Although you can use the + operator to paste two strings together, as demonstrated in the preceding section, you will use it more often to link strings and variables. Take a look at the following:

int length = 121;
char rating = 'R';
System.out.println("Running time: " + length + " minutes");
System.out.println("Rated " + rating);

This code will be displayed as the following:

Running time: 121 minutes
Rated R

This example displays a unique facet about how the + operator works with strings. It can cause variables that are not strings to be treated just like strings when they are displayed. The variable length is an integer set to the value 121. It is displayed between the strings Running time: and minutes. The System.out.println() statement is being asked to display a string plus an integer, plus another string. This statement works because at least one part of the group is a string. The Java language offers this functionality to make displaying information easier.

One thing you might want to do with a string is paste something to it several times, as in the following example:

String searchKeywords = "";
searchKeywords = searchKeywords + "drama ";
searchKeywords = searchKeywords + "romance ";
searchKeywords = searchKeywords + "New Zealand";

This code would result in the searchKeywords variable being set to drama romance New Zealand. The first line creates the searchKeywords variable and sets it to be an empty string, because there's nothing between the double quotation marks.
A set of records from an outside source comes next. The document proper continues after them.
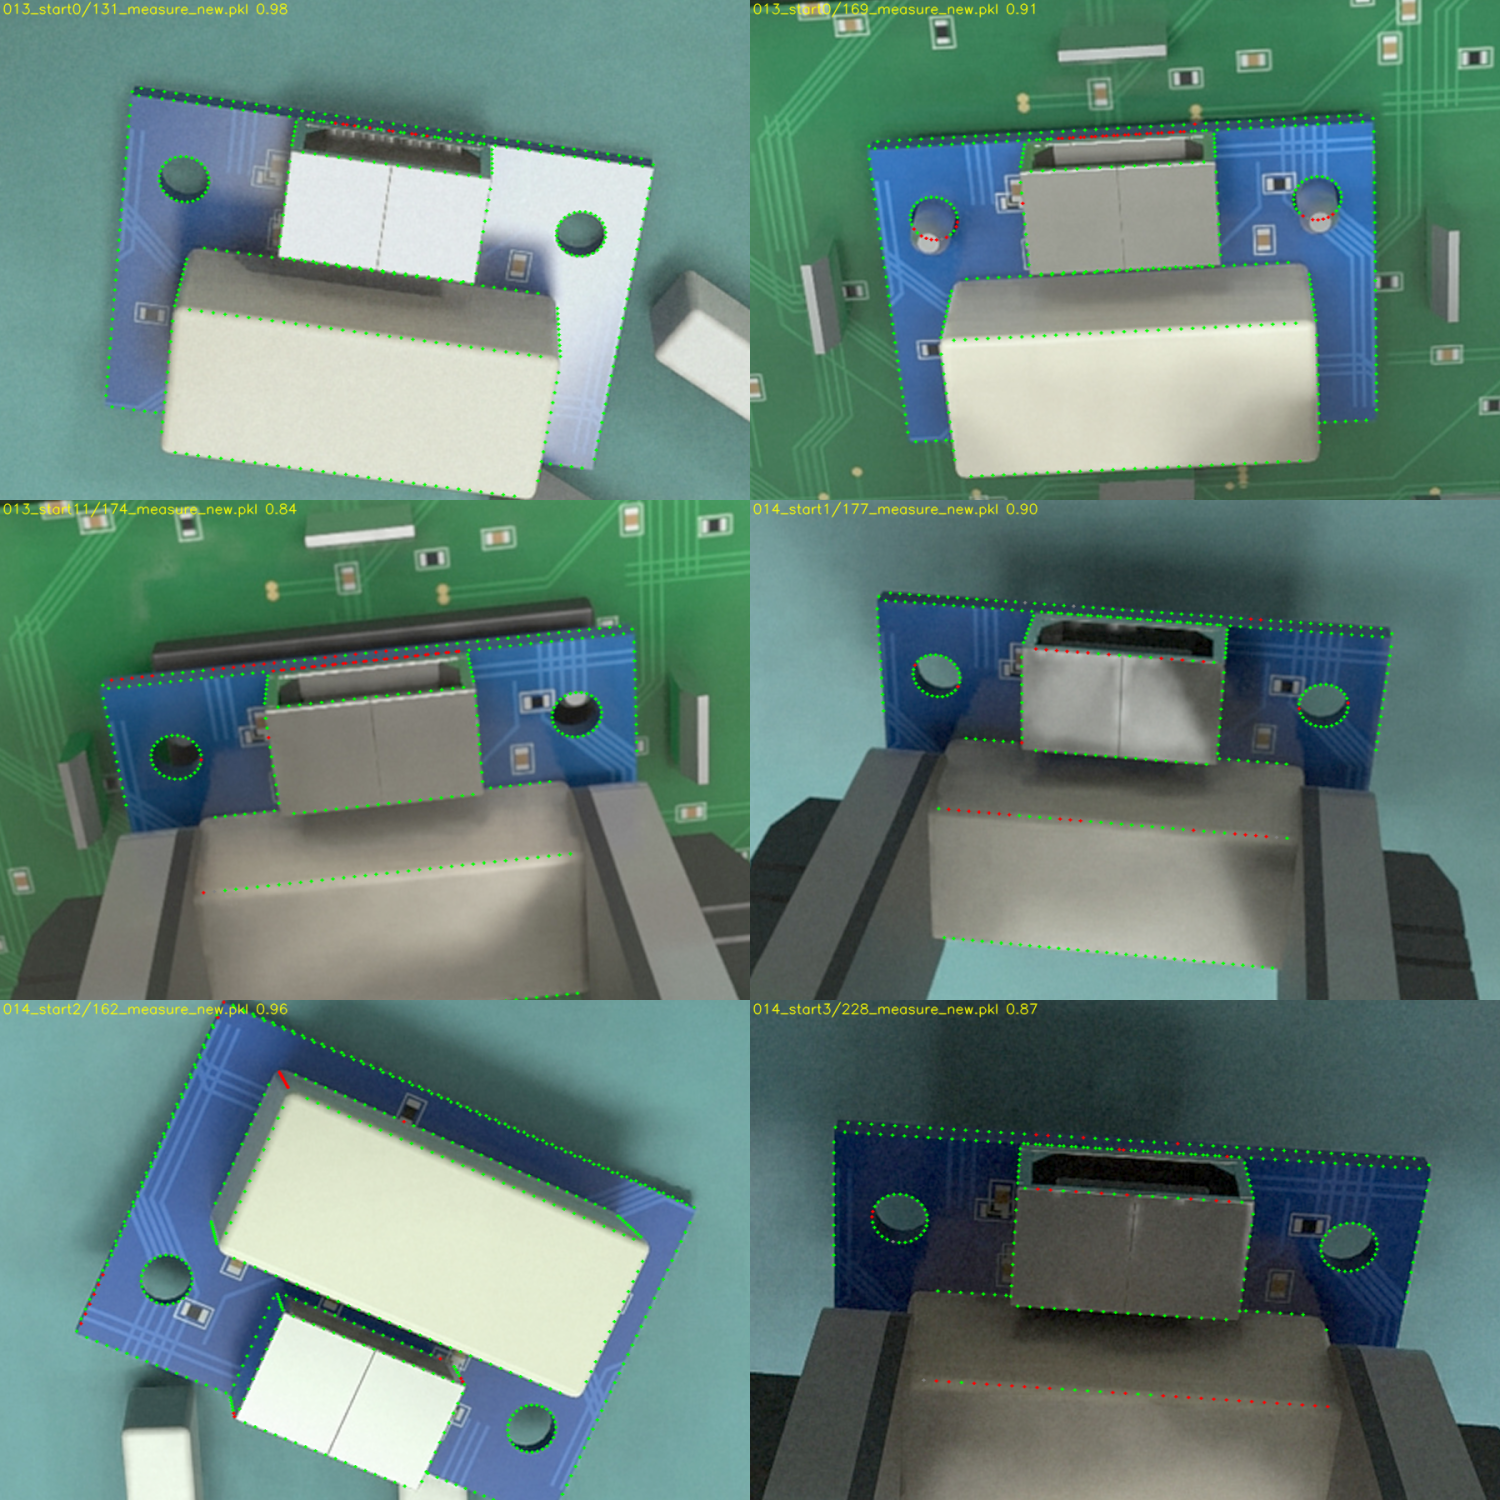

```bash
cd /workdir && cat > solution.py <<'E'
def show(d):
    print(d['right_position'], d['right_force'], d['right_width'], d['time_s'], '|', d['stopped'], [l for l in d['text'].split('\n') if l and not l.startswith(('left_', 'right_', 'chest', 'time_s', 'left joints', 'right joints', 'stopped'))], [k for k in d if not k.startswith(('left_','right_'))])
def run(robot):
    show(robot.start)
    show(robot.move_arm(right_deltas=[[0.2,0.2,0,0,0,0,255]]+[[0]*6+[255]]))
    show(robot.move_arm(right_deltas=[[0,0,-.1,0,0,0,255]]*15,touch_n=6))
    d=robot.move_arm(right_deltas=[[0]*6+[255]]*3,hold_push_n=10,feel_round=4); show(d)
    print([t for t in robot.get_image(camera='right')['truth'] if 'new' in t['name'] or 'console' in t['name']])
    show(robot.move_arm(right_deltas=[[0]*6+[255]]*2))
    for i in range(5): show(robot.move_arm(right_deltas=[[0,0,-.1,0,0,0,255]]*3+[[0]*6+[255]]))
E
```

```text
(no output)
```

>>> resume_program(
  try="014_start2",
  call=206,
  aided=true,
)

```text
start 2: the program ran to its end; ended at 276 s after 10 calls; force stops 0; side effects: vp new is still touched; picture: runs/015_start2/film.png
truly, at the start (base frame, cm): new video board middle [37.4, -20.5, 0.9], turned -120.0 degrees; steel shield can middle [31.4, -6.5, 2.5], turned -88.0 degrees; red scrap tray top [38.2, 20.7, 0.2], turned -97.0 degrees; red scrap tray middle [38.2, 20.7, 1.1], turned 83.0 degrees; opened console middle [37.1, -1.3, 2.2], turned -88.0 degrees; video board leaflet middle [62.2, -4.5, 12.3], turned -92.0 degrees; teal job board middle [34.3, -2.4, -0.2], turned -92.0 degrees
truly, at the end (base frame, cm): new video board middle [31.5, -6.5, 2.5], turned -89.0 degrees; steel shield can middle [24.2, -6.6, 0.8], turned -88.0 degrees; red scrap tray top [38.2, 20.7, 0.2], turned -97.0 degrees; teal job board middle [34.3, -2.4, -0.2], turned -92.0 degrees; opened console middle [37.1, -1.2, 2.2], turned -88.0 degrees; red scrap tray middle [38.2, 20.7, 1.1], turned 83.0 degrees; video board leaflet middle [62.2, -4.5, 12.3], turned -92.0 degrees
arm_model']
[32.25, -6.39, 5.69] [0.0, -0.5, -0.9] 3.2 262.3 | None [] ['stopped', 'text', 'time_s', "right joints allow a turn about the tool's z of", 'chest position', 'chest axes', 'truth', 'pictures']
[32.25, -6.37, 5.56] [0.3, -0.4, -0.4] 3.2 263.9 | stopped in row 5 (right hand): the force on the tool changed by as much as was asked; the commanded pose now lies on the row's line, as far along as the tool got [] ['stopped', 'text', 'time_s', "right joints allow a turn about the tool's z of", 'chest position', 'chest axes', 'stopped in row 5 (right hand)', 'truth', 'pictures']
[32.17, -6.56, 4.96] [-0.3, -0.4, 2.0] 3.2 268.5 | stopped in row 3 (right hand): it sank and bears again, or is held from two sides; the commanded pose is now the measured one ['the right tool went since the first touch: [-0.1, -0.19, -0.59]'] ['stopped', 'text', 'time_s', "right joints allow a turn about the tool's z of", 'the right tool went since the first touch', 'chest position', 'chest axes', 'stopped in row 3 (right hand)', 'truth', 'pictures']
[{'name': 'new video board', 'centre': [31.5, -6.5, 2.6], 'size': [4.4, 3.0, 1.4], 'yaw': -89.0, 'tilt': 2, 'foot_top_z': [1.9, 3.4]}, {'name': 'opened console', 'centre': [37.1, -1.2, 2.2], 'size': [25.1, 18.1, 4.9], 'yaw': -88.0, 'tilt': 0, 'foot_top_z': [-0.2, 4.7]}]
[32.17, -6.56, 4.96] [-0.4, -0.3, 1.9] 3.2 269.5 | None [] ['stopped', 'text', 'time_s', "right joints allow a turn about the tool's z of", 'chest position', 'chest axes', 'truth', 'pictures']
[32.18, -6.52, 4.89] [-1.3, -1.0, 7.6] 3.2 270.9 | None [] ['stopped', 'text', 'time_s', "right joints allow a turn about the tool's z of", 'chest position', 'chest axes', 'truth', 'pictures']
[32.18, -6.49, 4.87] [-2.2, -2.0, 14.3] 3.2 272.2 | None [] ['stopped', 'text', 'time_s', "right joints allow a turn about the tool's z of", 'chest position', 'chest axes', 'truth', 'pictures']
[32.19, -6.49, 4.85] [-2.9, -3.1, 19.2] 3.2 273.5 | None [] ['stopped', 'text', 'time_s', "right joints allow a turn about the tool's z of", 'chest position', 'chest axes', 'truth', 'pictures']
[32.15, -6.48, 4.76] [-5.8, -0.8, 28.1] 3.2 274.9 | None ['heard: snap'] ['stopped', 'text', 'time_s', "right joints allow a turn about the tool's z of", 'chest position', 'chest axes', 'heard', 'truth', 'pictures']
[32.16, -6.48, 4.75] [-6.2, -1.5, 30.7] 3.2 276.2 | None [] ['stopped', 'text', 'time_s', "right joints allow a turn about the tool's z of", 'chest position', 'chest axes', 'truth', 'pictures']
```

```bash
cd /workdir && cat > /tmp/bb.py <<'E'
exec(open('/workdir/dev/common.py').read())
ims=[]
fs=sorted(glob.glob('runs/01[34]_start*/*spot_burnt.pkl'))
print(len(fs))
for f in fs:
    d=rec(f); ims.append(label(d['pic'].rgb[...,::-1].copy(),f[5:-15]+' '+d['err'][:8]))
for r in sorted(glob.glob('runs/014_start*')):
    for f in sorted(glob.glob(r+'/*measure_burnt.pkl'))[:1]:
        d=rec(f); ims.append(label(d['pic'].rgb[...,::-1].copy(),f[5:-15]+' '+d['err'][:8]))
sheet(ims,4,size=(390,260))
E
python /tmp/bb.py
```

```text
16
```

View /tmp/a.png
The second line sets the searchKeywords variable equal to its current string, plus the string drama added to the end. The next two lines add romance and New Zealand in the same way.

As you can see, when you are pasting more text at the end of a variable, the name of the variable has to be listed twice. Java offers a shortcut to simplify this process a bit: the += operator. The += operator combines the functions of the = and + operators. With strings, it is used to add something to the end of an existing string. The searchKeywords example can be shortened by using +=, as shown in the following code:

String searchKeywords = "";
searchKeywords += "drama ";
searchKeywords += "romance ";
searchKeywords += "New Zealand";

This code produces the same result: searchKeywords is set to drama romance New Zealand.